I see. A single Powerwall cannot coexist with that much PV; you'll have to either isolate the Powerwall from the PV in a partial backup and let the PV shut down in an outage or use contactors or something to disconnect all but (again IIRC) 7.6kW AC of the PV so it can run off grid with a single Powerwall. You would need three Powerwalls for it all to run off grid.
A generator in the mix makes it still more complicated. Just out of curiosity, are you (as and individual or as a company) experienced at coordinating Powerwalls, PV, and generators in the same systems? Getting all to behave the way a customer wants it to can be a challenge for both the system integrator and the customer. Grid tied PV is mostly "set it and forget it", but a system like the one you are describing requires some level of understanding by the customer even after it is installed.
We have dealt with generators and PV combinations before but a Powerwall is new grounds. We'll have the Tesla certified installer to integrate it and I am beginning to see how challenging this could get. We may have to simplify this as much as possible or go with something complete different like a hybrid inverter. Although the customer is a techie this is not your average customer situation who only wants to see the magic happen.
Just be advised that incorporating a single Powerwall as a partial home backup is significantly more complicated than multiple Powerwalls as a whole home backup. How are you planning to connect the PV? The simplest approach would be to connect on the line side of the ATS so that when the grid goes down the PV shuts off and cannot backfeed the generator, but some customers will push back on that. It's good that you will have a Tesla expert to help with this.

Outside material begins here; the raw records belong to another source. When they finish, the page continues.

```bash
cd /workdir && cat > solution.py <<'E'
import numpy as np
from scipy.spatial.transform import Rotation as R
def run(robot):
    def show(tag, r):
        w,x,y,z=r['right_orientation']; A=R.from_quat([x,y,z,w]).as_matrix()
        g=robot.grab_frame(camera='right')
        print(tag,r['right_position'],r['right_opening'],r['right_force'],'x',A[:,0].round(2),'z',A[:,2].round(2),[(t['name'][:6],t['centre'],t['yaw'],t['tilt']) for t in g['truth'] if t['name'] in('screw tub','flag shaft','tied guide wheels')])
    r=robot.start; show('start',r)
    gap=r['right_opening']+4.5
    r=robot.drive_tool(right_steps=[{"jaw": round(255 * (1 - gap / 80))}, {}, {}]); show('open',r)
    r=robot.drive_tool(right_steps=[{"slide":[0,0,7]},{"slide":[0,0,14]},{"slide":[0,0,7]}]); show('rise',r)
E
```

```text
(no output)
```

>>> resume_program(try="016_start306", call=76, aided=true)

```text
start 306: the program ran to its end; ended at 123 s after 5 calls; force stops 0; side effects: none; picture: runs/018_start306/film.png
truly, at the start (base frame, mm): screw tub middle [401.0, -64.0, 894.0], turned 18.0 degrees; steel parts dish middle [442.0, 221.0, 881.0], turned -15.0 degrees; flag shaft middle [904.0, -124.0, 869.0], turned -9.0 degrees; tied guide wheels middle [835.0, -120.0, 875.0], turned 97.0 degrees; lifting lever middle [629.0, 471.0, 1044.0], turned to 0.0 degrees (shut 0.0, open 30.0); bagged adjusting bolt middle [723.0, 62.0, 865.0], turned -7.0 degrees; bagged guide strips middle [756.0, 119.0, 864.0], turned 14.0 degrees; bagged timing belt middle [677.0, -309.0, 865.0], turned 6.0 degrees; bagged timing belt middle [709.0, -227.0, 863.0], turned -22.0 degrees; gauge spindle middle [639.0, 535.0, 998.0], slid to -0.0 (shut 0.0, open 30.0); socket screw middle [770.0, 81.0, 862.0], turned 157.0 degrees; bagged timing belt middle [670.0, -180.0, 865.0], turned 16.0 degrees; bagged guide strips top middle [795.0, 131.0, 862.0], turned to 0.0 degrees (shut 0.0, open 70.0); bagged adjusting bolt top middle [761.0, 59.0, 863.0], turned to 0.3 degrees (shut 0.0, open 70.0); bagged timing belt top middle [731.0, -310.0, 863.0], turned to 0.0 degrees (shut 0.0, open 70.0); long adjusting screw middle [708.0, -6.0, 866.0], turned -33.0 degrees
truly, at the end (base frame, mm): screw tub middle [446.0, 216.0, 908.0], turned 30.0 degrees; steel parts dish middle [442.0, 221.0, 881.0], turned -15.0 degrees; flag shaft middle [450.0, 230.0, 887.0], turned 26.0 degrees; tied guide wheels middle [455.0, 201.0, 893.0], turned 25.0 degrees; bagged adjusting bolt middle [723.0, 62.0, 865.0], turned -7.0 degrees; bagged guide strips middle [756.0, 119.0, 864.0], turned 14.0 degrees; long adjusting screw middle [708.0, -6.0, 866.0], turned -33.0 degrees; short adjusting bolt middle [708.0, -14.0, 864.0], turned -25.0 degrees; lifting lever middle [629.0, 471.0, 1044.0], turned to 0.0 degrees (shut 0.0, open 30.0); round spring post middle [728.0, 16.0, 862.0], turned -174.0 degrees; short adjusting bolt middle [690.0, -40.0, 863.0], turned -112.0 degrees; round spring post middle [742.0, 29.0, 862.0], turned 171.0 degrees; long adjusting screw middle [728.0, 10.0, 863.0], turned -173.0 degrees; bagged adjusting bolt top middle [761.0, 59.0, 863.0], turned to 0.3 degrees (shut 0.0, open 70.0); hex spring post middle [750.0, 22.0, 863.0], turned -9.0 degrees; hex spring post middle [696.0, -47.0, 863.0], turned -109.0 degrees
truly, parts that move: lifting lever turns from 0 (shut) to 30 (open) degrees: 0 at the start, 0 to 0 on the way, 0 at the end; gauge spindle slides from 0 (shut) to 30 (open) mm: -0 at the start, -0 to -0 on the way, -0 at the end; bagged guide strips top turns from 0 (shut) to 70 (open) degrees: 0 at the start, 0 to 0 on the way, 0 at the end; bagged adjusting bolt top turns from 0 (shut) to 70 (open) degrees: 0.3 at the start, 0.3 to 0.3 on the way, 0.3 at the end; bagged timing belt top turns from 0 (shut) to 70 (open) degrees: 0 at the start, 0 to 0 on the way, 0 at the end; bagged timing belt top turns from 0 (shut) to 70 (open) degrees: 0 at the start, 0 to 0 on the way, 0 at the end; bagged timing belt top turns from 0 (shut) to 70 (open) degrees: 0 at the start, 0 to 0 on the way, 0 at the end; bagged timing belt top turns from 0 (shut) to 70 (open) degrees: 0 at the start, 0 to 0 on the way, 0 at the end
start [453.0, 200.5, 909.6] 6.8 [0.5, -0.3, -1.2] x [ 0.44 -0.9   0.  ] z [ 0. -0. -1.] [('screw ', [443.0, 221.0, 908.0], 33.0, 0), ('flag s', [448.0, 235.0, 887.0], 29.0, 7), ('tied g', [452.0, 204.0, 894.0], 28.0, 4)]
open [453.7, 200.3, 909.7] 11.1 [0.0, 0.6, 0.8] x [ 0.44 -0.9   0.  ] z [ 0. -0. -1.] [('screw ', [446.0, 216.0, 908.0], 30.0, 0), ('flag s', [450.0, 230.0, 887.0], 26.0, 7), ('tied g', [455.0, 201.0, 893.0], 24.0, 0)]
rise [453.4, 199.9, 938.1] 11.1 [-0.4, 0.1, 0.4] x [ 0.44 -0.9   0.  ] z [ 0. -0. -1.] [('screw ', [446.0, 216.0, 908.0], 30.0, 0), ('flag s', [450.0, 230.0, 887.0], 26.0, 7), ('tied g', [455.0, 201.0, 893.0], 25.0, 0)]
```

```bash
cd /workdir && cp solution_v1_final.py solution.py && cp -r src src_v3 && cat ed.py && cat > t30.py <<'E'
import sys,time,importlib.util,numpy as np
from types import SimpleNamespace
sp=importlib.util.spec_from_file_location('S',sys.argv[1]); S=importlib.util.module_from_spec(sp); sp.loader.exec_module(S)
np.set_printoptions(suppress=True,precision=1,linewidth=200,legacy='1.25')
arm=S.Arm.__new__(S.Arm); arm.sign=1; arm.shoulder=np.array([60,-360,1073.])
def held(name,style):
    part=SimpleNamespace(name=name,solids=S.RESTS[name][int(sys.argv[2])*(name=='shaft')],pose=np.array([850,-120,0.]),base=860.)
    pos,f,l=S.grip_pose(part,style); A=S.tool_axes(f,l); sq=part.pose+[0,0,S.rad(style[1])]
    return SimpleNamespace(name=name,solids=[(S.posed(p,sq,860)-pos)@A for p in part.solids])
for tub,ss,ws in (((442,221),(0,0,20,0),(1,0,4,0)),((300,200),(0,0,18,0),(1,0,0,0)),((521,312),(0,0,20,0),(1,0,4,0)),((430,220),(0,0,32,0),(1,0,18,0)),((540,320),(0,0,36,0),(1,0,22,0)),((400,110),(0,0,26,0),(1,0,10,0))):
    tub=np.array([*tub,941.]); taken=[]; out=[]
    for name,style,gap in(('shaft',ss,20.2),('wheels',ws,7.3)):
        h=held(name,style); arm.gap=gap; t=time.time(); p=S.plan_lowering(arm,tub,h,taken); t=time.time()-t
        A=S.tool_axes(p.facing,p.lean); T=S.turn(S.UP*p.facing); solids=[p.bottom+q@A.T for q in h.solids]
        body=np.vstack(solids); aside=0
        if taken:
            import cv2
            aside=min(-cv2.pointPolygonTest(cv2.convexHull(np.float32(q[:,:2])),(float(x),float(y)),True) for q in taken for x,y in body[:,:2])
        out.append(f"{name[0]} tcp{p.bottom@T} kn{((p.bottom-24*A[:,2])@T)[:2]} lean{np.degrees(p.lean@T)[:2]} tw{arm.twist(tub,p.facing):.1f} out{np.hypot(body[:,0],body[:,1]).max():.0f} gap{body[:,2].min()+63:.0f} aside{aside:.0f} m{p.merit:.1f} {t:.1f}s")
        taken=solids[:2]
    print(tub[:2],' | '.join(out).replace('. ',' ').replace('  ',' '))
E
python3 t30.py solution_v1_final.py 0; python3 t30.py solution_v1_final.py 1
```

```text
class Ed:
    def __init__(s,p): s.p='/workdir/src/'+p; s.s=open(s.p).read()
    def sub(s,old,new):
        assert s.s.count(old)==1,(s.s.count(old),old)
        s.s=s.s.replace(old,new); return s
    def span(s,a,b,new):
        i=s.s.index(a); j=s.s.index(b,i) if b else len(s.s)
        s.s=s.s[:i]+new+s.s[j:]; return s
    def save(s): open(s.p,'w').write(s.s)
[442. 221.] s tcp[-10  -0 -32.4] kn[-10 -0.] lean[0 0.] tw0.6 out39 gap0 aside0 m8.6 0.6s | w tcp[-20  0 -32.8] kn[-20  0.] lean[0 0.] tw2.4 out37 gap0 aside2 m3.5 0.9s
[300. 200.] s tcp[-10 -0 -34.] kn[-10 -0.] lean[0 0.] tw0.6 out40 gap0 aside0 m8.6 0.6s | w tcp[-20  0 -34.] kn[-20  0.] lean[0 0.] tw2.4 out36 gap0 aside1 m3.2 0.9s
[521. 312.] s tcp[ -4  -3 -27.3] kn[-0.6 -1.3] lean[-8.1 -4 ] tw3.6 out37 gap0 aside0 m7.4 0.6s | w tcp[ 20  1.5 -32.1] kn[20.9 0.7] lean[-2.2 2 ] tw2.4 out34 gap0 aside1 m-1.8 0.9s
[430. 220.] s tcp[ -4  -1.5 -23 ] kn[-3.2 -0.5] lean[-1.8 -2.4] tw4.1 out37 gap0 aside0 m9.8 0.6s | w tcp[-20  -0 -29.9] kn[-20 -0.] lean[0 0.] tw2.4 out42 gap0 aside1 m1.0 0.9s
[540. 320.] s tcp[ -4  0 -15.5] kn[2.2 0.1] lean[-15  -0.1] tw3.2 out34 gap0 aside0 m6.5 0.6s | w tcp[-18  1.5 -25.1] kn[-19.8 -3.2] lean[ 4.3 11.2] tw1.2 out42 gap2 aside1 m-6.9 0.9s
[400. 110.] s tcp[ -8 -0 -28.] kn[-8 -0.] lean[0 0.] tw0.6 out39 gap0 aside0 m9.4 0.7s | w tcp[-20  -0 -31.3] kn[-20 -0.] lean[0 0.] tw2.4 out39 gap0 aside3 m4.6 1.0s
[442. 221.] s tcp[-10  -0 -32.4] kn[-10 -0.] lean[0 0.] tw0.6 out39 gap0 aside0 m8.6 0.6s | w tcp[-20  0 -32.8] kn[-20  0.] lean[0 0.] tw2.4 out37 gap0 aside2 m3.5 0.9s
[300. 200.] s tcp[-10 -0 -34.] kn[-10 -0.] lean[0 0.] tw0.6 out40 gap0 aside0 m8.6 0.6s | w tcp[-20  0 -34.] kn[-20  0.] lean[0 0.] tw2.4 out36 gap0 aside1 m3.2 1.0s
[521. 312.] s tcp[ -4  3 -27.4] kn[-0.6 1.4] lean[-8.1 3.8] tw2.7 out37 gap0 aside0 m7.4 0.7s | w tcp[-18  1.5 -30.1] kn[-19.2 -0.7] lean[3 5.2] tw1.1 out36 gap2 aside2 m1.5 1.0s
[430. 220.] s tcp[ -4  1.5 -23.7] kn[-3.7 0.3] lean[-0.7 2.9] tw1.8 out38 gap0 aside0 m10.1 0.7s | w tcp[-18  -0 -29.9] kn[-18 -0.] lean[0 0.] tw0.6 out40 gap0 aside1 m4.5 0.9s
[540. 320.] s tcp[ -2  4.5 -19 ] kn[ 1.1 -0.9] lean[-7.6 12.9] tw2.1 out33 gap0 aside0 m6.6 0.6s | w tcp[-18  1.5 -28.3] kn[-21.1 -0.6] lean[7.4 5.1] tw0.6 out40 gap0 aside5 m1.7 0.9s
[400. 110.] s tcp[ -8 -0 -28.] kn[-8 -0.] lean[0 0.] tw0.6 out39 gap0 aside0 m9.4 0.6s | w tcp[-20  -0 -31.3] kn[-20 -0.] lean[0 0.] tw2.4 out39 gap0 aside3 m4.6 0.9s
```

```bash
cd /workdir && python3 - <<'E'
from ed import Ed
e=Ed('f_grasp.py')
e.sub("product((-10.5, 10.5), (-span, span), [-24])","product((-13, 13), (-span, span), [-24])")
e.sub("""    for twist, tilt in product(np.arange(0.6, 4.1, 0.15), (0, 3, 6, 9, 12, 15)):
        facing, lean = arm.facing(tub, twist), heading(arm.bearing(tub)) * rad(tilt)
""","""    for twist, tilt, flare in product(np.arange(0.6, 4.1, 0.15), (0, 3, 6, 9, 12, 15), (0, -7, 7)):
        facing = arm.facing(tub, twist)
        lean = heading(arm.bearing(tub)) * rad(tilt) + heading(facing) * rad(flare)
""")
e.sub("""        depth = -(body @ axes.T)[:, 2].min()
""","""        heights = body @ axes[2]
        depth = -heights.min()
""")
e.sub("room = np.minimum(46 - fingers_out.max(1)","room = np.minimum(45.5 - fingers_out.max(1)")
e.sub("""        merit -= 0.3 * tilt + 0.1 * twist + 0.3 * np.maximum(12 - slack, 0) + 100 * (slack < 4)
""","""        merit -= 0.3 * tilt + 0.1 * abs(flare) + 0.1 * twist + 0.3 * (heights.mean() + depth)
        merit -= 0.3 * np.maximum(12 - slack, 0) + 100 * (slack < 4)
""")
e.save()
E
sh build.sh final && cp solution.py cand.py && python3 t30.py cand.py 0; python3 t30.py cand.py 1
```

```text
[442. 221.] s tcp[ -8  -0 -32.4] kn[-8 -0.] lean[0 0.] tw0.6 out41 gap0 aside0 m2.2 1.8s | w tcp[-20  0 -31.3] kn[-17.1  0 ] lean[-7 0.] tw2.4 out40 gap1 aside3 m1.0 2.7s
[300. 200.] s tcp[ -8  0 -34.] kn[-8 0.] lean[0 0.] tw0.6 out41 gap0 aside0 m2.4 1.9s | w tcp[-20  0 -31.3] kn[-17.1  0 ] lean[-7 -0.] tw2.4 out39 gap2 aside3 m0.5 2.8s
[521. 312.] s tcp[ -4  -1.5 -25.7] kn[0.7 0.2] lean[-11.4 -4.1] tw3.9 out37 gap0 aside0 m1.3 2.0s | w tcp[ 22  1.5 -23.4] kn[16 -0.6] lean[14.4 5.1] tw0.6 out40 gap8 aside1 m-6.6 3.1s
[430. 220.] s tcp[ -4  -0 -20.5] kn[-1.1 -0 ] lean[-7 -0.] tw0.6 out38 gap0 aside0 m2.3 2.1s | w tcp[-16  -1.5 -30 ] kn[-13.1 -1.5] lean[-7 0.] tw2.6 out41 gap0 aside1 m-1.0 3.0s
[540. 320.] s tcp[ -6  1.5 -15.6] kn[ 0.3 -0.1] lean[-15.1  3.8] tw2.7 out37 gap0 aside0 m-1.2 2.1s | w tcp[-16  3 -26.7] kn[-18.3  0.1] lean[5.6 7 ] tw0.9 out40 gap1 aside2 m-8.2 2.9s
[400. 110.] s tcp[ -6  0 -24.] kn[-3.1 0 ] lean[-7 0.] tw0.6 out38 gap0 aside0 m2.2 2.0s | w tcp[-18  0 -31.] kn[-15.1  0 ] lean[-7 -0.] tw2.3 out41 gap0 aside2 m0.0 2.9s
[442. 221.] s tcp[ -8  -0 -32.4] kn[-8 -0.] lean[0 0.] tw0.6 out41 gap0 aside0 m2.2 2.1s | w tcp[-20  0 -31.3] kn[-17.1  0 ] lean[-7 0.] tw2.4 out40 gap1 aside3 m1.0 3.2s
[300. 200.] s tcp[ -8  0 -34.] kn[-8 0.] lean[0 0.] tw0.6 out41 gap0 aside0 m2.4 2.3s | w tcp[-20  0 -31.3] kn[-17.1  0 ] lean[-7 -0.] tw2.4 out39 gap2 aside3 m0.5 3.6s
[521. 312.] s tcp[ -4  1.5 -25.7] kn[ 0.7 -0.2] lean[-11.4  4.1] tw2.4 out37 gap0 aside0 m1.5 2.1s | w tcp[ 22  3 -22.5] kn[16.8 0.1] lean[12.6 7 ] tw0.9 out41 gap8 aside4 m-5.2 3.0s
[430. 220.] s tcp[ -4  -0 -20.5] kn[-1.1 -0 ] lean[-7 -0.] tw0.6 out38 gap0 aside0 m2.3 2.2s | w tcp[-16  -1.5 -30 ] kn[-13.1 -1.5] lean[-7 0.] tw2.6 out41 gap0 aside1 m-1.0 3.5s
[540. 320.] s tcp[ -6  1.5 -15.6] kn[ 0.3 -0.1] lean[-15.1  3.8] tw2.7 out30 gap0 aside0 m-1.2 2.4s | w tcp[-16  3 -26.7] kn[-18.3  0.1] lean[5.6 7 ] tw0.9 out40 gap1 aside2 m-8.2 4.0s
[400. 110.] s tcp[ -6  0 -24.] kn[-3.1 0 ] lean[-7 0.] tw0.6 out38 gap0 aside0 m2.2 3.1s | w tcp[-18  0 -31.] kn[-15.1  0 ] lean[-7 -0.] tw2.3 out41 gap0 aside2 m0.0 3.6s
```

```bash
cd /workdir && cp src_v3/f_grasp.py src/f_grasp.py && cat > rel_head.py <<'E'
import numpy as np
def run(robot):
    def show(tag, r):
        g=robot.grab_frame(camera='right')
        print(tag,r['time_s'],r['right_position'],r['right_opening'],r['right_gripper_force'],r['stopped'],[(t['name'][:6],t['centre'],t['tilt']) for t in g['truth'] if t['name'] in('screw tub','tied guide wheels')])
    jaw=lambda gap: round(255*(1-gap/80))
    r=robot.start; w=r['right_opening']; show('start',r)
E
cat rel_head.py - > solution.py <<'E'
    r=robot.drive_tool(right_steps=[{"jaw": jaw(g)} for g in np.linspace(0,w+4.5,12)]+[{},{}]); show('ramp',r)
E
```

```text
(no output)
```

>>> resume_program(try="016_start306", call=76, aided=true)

Also be advised that if you install a single Powerwall as a partial backup and later want to install more of them to backup the whole service you will need to rewire and reconfigure the whole system. Equipment, conductors, and connectivity will all change. We get customers who want a single Powerwall now with the option of adding more later, but they do not understand how expensive the upgrade would be; the cost of the additional Powerwall is only part of the expense.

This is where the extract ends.